In short
- Bitcoin addresses created in 2014 at one time transferred 107 Bitcoin worth $8.2 million to a famous burning address.
- Because the money sent to the burning address has no private keys available, the money is completely destroyed.
- The well-connected transfer generated a lot of attention on the X, with theories ranging from an AI chatbot glitch to deliberate security triggers.
Five addresses withdrew 107 Bitcoins worth $8.2 million from distribution on Monday, sparking an uproar on social media over the lack of a reason for the transfer.
Chifukwa zochitika zonse zidachitika nthawi yomweyo, owonera amalingalira pa X kuti ntchitoyi idalumikizidwa ndi munthu m’modzi kapena gulu, ndi ndalama zomwe zidatumizidwa ku 1111111111111111111114oLvT2-adiresi yodziwika bwino yowotcha pa intaneti ya Bitcoin.
The actions turned heads, considering that Bitcoin sent to a burning address is effectively destroyed because it cannot be retrieved. As of Tuesday, the address that received the burned money had 807 Bitcoins worth about $61 million.
Adam Back, founder and CEO of Bitcoin Infrastructure firm Blockstream, thought in X post that the activity may represent “accidental wealth,” which highlights the threat that mass computing poses to other Bitcoin wallets.
The wallets that sent the money were gone. In total, wallets that burned money spent about $5.56 in fees to break even. The five addresses that moved the money were first created in 2014.

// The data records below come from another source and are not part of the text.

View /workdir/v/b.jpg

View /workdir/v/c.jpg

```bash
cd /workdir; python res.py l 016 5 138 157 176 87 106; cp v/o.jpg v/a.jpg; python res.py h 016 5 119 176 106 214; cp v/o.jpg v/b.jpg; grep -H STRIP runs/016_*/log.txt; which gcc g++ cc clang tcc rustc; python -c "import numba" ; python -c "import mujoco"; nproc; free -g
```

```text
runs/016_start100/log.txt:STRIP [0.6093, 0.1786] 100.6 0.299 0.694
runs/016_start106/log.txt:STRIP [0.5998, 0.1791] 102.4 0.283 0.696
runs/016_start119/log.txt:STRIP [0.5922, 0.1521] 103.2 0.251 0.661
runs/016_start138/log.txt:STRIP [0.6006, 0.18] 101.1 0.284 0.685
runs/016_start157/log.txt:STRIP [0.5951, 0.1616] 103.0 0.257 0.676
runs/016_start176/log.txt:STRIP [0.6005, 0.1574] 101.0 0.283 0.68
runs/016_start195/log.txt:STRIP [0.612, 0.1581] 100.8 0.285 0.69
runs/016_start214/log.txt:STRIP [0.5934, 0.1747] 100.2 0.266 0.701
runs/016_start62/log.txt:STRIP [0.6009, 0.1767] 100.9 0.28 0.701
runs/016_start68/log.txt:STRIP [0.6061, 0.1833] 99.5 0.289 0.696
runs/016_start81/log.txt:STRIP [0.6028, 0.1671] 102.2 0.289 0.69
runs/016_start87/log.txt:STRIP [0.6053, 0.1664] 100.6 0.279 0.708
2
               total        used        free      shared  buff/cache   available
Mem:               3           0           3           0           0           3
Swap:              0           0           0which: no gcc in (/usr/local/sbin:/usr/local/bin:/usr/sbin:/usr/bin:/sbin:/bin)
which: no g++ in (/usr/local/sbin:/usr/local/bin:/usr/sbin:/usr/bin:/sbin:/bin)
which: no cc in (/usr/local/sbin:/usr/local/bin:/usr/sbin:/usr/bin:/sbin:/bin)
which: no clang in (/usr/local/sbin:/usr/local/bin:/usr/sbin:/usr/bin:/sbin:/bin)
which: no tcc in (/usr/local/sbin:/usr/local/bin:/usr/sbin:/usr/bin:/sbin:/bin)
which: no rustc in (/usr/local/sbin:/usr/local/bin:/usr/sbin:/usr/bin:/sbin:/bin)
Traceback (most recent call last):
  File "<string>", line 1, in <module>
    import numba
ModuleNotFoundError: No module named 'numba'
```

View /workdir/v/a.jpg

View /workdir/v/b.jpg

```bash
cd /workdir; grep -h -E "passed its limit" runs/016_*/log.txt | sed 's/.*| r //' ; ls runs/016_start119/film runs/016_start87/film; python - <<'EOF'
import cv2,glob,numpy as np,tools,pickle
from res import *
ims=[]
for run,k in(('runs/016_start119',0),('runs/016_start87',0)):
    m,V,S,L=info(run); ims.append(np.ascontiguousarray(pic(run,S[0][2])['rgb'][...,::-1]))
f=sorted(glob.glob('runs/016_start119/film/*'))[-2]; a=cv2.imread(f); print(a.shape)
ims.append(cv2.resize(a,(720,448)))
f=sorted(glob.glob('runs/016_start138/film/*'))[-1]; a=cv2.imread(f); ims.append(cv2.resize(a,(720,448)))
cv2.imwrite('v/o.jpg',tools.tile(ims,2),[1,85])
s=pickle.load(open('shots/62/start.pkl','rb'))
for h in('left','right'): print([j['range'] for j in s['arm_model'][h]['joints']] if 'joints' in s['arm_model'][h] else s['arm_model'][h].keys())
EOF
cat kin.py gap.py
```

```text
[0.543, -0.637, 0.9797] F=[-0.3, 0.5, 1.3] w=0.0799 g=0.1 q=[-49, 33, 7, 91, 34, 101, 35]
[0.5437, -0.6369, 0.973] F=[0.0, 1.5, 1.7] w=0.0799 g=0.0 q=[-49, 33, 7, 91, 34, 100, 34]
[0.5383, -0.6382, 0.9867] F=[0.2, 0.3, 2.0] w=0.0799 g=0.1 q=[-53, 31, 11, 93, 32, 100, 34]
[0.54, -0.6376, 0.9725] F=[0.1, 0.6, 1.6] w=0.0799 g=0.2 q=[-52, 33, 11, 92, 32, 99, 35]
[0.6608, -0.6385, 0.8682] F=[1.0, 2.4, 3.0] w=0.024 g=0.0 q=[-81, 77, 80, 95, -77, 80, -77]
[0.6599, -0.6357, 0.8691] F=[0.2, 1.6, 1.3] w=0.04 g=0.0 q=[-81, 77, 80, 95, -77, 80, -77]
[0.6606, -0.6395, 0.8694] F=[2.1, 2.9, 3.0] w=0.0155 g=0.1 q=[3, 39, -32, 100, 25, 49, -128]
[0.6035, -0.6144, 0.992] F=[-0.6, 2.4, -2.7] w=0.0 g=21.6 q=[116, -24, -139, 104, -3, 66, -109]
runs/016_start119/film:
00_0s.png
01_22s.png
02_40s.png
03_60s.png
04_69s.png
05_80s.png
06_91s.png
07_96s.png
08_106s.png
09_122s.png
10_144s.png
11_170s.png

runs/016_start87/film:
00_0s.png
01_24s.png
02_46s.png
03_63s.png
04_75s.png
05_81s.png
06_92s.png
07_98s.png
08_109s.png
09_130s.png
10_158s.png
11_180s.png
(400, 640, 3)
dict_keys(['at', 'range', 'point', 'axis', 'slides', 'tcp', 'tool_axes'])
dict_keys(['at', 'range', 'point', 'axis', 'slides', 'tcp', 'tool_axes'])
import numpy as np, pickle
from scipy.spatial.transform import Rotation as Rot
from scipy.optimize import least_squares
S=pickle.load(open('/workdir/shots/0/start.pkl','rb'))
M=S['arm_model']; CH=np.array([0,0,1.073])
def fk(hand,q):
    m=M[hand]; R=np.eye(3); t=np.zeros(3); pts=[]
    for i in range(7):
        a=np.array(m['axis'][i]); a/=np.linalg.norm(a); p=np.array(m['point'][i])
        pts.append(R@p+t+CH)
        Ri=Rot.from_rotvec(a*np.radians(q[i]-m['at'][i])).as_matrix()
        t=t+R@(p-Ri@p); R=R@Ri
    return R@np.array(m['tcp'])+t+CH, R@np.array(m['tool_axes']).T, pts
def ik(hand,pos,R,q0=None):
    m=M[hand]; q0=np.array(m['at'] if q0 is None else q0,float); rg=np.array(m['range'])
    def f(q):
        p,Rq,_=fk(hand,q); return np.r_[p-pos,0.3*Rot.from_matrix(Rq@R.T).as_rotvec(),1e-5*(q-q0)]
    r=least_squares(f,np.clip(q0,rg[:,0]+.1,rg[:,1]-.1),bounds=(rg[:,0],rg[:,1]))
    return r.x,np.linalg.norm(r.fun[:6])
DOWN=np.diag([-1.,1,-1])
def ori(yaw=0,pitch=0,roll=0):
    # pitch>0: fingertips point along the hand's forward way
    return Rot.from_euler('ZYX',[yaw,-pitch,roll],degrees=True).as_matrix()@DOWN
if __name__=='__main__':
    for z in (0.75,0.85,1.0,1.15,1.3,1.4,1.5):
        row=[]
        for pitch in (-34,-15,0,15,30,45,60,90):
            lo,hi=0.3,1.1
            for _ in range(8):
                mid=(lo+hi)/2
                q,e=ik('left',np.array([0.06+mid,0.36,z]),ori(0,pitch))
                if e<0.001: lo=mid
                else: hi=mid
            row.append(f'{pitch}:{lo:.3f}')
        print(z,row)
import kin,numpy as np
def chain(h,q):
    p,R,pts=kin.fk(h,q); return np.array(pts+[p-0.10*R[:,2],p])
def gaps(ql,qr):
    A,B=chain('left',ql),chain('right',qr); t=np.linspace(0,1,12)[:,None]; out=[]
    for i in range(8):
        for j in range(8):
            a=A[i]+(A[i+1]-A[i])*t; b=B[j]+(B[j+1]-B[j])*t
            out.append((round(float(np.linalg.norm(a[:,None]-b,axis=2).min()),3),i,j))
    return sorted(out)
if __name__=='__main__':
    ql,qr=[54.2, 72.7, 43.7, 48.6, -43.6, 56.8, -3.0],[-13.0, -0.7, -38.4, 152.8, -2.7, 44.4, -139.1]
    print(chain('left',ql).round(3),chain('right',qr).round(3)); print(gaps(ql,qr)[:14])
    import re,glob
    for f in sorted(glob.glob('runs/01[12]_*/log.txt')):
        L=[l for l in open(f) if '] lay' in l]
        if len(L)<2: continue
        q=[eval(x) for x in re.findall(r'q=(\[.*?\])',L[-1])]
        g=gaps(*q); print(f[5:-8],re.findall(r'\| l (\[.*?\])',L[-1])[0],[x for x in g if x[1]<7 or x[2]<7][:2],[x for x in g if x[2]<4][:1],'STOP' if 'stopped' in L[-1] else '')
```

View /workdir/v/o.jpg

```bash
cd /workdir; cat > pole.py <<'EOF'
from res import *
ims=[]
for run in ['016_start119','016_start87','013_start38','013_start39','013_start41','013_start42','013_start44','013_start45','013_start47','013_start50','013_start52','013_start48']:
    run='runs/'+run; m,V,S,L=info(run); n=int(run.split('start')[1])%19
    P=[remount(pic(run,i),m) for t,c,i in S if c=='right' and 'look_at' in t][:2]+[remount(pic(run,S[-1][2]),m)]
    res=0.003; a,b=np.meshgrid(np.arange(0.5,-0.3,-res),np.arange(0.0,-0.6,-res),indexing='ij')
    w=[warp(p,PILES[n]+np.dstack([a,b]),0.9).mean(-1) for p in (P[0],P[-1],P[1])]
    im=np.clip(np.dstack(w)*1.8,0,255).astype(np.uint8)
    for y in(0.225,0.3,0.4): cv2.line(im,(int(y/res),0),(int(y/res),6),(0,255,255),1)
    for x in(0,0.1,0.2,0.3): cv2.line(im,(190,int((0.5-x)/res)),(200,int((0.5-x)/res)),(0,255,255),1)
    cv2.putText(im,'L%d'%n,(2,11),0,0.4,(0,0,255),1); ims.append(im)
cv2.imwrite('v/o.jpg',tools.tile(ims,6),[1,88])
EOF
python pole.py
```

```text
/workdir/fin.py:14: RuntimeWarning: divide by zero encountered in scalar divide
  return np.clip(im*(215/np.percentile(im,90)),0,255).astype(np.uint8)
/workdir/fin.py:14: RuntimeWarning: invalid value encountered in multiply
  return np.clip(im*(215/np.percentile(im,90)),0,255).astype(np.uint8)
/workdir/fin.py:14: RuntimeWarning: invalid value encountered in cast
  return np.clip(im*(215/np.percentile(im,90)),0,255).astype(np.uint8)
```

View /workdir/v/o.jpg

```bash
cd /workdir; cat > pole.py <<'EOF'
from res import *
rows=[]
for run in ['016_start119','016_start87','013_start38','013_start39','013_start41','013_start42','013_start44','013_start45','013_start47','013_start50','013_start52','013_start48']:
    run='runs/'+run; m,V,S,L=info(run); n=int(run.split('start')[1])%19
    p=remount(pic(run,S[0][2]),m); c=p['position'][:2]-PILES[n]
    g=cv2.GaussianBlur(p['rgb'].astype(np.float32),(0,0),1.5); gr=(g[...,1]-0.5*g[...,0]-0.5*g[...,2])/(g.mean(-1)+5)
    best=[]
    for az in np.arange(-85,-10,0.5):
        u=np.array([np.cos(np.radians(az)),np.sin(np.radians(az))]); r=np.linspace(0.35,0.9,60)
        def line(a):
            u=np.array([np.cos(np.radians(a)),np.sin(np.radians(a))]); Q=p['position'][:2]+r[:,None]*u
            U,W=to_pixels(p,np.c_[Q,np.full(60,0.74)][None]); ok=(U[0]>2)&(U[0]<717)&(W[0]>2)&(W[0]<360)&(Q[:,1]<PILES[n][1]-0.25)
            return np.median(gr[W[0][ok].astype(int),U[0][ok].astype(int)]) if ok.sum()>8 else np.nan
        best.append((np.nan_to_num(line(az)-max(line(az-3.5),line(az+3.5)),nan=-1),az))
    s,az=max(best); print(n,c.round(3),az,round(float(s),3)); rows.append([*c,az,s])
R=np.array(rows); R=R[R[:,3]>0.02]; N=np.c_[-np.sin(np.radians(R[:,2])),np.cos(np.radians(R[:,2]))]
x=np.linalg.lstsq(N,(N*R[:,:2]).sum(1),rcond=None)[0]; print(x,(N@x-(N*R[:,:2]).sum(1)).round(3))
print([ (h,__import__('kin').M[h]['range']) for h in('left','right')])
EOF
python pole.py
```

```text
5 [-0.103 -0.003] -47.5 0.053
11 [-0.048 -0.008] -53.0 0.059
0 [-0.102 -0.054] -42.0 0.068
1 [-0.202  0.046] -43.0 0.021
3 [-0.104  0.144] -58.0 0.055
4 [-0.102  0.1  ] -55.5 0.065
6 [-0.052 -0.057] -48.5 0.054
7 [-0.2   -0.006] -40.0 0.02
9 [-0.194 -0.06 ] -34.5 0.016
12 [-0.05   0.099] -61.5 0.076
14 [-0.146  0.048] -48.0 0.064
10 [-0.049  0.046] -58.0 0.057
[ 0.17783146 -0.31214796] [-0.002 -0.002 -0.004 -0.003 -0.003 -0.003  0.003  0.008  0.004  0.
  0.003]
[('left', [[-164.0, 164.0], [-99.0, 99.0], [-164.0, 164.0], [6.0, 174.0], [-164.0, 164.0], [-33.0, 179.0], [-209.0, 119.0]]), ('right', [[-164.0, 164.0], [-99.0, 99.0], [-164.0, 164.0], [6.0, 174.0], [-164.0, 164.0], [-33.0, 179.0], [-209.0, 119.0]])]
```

Below its October peak of $126,000, Bitcoin changed hands at around $76,000 on Tuesday, according to CoinGecko. That means the amount withdrawn on Monday was $13.4 million as the digital economy hit its peak last year.
The plot emphasized one of Bitcoin’s fundamental principles: Once transactions are verified, they are added to a global ledger that can be viewed by anyone with an Internet connection, even if the parties remain anonymous due to public keys.
A viewer wrote in X’s post that the incident could have come from a smart chatbot creating access to a compromised Bitcoin wallet, to say“You’re absolutely right. It looks like I sent Bitcoins to a burning address!”
A programmer teaching that Bitcoin was sent to a burning address to give attackers zero reward when possible wrench attackor attack or threaten someone in order to force them to hand over their digital assets.
Alternatively, because the events had time-based parameters, the developer saw that they could end from the dead man’s switch, a security mechanism that transfers or reveals cryptocurrency opportunities if someone fails to interact with the system within a set period of time.
Some say that the incident represents a big mistake, which increased the lack of Bitcoin – even in small amounts – because the currency cannot be owned by anyone under the current rules of the network.